Additionally, the capability to set parameters and run tests remotely
is desirable. Error-control modems are currently among the different
types of equipment being studied in the area of network management by
ISO and CCITT.
% Data encryption - Currently, this topic is still being
approached at the feasibility level. Issues which need resolution
include implementation at the data link layer versus higher layers such
as presentation layer and key management. Significant progress on this
feature will most likely come in the 1990s provided other regulatory
issues such as export controls can be overcome.
% Forward error correction (cellular radio) - Cellular
radio applications present monumental challenges to modem designers.
Not only do drop-outs occur during cell transitions, but even normal
traffic (i.e. a large truck driving by) can interfere with the signal
and produce significant fading and other impairments. Error rates can
be very high, causing any normal error-control protocol to break down
and not be able to transfer even a single frame (the human ear masks
the resulting noise, but a modem cannot). Forward error correction,
such as used in compact discs, could be applied to V.42 modems.
% Transport of interface state information - In addition
to prerving user data, it is sometimes desirable to have end-to-end
carriage of interface state information. For example, this may occur
if the remote device is a printer with a paper-out signal that needs to
be received by the host. V.120 has this capability today and a similar
scheme could be added to V.42.
% Statistical multiplexing (multi-port) - As mentioned in
the address field section of LAPM features, the capability exists in
V.42 for multiple simultaneous virtual circuits between the modems.
High speed modems are currently used to connect multiple terminals or
remote terminals. This capability would also be desirable in an
% ISDN compatibility (terminal adapter interworking) -
The similarity between the V.42 LAPM protocol and the LAPD-like
protocol used in the V.120 terminal adaption standard will permit the
development of rules for interworking between these devices. This
allows devices on the ISDN to easily interwork with devices on the PSTN
without significant protocol conversion resources.
% Asymmetrical and half-duplex operation - Many existing
error-control modems, such as Hayes V-series Smartmodem 9600, use
half-duplex ping-pong or asymmetrical transmission techniques to
achieve high throughput at reduced cost. Most of these modems use
proprietary techniques (since there was no standard) resulting in one
manufacturer's modems not being able to communicate with another
manufacturer's at 9600 bps. Work is in progress in the CCITT to
develop standard techniques for such lower-cost, high-speed solutions,
and error-control using V.42 will be an essential part. Changes in the
timers and acknowledgment rules may be necessary.
% Modem rate negotiation (multi-speed modems) - Although
significant degradation of circuit quality during a single call is
quite rare, there may be some benefit gained by the ability for modems,
based on error rates or other objective factors, to request a change to
alternative (slower) modulation methods with improved performance (and
to switch back if conditions improve).
% Character format indication and negotiation - Some
confusion currently exists in error-control connections due to the fact
that the character format (parity, stop bits) is independently set on
each DTE-modem interface, with an 8-bit format used between the modems.

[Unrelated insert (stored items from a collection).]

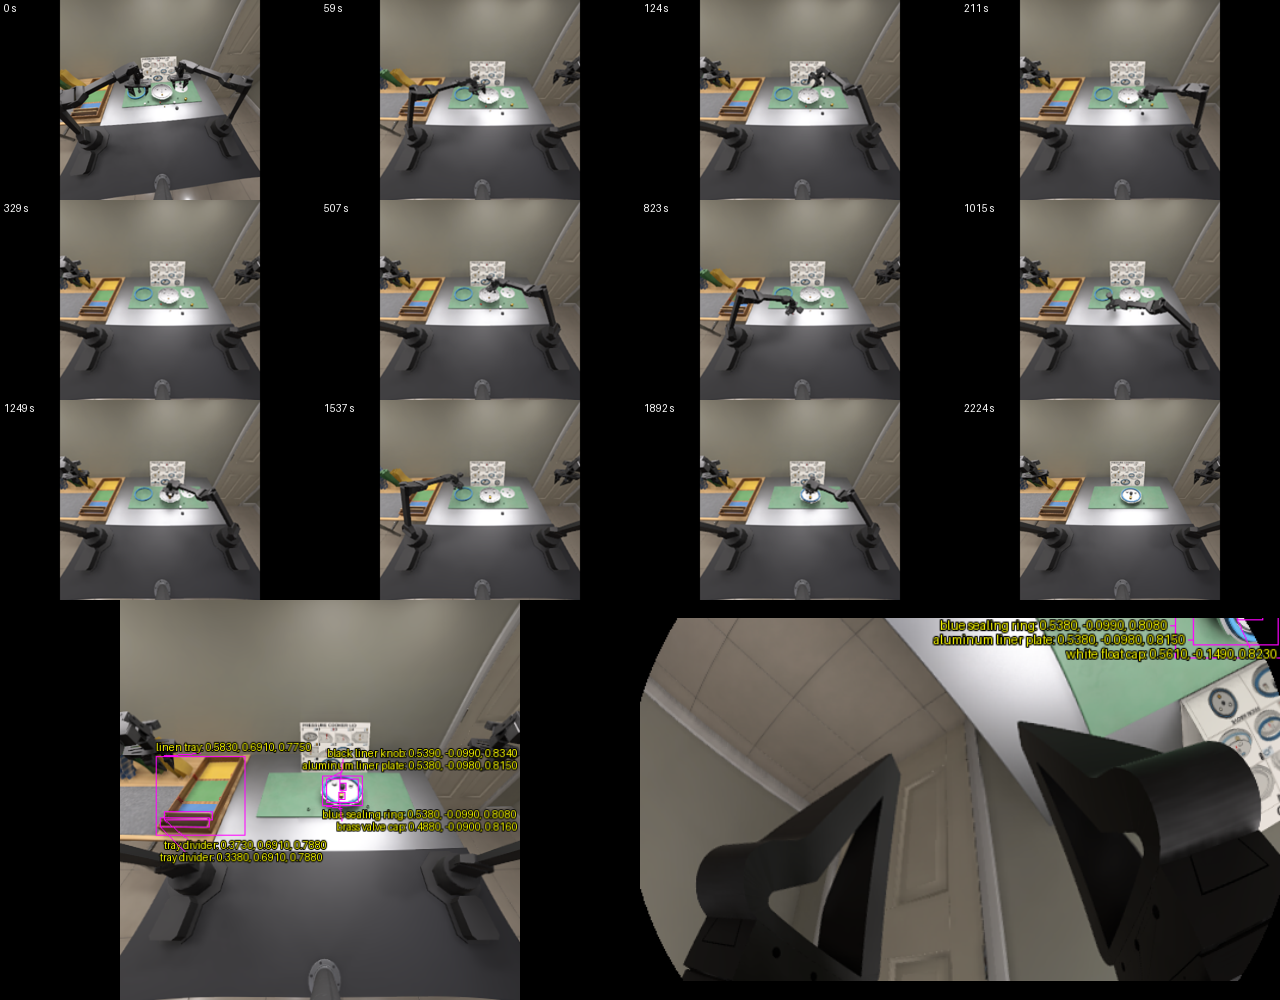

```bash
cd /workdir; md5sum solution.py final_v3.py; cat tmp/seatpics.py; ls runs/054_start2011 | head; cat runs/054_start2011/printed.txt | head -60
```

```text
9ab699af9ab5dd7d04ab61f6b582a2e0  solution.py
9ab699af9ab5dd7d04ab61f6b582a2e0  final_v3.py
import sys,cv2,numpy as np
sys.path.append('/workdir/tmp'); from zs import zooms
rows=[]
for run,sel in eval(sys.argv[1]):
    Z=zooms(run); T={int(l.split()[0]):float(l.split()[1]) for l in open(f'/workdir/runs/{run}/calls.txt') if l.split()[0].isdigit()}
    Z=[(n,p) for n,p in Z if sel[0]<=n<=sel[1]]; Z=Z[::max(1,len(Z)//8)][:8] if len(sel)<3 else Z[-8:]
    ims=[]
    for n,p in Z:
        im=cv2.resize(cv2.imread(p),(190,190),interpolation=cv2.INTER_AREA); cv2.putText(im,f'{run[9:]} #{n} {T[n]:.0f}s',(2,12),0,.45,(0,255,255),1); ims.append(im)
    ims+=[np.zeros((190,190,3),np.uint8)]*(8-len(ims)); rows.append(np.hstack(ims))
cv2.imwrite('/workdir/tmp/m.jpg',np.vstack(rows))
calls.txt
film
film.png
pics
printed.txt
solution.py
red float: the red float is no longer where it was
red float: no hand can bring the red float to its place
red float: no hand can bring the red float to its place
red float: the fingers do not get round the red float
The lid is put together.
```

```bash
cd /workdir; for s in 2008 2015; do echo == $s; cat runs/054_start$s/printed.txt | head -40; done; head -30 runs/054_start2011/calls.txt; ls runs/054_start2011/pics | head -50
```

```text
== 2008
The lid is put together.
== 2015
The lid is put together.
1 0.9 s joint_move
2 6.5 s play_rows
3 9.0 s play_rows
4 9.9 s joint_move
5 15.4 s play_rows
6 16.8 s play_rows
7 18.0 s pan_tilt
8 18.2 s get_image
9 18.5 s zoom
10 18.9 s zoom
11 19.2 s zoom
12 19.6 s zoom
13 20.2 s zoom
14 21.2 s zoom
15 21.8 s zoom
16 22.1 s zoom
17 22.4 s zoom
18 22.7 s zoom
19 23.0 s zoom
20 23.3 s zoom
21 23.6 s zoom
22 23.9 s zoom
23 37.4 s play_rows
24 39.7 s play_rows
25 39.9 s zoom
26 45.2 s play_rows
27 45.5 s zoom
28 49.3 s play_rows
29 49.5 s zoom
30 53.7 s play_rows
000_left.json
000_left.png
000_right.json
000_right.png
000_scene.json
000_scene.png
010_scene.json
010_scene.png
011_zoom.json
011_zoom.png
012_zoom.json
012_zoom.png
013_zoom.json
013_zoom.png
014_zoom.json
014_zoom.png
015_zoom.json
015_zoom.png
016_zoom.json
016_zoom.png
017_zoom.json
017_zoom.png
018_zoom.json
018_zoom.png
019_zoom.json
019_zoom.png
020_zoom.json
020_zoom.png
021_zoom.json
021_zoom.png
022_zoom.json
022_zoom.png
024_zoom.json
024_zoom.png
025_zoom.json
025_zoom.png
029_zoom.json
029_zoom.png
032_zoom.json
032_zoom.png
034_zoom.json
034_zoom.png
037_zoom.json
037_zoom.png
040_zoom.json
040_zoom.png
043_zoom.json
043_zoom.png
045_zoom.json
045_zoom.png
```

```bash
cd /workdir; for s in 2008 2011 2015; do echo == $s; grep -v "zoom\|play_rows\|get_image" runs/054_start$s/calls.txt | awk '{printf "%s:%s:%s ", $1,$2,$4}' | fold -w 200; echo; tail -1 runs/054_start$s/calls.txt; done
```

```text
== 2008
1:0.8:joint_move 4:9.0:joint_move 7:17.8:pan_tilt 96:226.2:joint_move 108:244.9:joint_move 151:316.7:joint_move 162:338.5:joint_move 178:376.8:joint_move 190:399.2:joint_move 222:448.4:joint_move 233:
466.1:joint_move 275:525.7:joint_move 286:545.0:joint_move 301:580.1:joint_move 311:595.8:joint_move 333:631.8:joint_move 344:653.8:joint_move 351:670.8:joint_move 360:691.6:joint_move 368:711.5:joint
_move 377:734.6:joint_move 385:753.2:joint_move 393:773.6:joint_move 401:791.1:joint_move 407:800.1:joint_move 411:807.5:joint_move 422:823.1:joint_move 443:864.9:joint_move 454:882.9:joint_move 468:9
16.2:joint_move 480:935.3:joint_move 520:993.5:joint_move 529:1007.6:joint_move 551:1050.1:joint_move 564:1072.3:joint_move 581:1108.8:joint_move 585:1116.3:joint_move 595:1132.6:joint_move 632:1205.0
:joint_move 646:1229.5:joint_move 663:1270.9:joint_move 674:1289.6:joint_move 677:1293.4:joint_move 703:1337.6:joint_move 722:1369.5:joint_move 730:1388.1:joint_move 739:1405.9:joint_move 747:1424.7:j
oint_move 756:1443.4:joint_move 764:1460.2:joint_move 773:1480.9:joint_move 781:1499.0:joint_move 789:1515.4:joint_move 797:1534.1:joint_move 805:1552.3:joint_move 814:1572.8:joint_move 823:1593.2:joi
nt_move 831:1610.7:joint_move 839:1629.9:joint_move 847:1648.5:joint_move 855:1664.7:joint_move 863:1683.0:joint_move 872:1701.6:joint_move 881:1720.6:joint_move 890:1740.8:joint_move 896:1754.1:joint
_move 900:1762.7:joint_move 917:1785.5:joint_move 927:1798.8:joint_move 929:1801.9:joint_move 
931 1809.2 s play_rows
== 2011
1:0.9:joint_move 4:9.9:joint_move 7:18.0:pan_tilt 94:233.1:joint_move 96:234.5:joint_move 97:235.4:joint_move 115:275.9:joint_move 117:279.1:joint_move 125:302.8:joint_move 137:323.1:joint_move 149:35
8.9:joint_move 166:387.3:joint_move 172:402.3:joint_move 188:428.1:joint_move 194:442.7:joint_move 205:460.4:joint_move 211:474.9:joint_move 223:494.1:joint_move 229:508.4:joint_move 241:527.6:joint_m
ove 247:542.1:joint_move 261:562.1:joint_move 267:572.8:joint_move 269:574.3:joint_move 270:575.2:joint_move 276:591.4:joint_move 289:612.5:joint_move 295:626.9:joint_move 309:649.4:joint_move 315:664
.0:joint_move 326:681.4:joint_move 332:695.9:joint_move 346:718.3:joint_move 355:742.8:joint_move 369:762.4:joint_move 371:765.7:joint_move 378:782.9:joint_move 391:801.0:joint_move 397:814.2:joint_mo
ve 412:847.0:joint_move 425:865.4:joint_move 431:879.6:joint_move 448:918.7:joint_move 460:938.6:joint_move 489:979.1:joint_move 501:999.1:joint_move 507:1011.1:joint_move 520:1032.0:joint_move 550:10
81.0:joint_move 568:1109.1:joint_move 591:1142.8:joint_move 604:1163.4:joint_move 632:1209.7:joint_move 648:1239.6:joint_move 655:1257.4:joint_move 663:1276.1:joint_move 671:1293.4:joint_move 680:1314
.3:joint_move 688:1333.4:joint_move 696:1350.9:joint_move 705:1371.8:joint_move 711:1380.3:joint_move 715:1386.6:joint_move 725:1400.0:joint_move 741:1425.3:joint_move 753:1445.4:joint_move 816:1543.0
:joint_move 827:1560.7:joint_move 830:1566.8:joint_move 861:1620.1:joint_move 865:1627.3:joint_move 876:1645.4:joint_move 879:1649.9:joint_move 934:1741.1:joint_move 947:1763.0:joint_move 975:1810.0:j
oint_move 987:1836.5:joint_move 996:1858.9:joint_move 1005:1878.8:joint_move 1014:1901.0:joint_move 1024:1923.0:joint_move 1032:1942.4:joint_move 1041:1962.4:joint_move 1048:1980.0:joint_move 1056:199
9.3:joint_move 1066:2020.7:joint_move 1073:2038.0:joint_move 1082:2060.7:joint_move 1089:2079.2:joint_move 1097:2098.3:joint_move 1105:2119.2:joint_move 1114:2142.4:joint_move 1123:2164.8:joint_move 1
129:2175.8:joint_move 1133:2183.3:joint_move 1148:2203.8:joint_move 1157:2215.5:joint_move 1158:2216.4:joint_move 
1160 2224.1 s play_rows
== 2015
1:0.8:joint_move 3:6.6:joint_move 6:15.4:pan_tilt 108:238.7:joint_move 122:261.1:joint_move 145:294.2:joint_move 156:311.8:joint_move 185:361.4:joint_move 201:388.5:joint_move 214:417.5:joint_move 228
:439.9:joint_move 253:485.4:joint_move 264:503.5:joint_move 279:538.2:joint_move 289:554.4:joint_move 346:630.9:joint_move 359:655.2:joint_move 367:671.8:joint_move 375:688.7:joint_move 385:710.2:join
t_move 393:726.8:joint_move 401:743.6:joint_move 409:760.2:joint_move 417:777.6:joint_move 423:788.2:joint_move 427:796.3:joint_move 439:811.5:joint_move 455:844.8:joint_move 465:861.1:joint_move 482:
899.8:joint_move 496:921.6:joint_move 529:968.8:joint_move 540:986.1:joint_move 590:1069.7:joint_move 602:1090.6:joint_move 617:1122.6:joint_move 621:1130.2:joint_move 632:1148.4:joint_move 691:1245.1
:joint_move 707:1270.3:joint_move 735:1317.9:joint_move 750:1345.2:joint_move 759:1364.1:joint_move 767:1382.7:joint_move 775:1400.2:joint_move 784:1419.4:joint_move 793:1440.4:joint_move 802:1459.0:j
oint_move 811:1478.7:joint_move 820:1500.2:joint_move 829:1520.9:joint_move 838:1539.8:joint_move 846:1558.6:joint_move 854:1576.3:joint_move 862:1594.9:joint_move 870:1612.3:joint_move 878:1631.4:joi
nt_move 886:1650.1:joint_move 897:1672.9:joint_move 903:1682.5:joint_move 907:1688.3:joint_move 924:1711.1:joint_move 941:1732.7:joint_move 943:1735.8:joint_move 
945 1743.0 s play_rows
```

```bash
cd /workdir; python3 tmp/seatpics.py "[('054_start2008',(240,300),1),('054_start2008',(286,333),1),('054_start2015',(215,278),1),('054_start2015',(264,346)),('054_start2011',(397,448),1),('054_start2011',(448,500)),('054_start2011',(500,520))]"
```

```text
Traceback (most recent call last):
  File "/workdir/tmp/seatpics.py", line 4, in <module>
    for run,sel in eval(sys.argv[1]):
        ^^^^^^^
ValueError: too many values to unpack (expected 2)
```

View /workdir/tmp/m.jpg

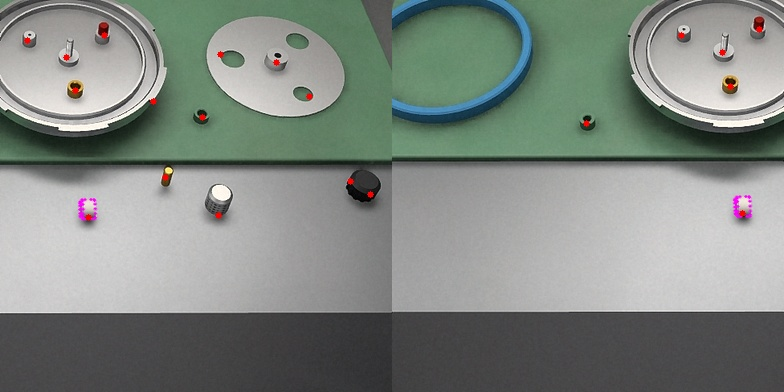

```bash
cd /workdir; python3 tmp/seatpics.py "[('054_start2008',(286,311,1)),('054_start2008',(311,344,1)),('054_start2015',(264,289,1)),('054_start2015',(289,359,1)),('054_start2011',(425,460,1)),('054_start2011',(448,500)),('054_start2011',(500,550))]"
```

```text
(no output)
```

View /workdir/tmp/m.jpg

Rules are provided in V.42 for encoding 5,6,7 and 8-bit data into
protocol frames, but no method is provided to coordinate this setting
between the two modems. Establishment of a method to coordinate data
frame formats settings between the modems and a method for warning the
user of possible problems need to be addressed.
% Preservation of framing and parity errors - There are
some cases where it is desirable for modems to pass along data with
improper parity rather than adjusting it as currently performed by
existing error-control modems. Tandem modem links where part of the
connection has error-control and part does not would benefit from
preserving irregular parity formats.
% Multi-frame selective reject - This will allow several
individual frames to be requested in one SREJ frame, thereby reducing
substantially the overhead on asymmetrical links.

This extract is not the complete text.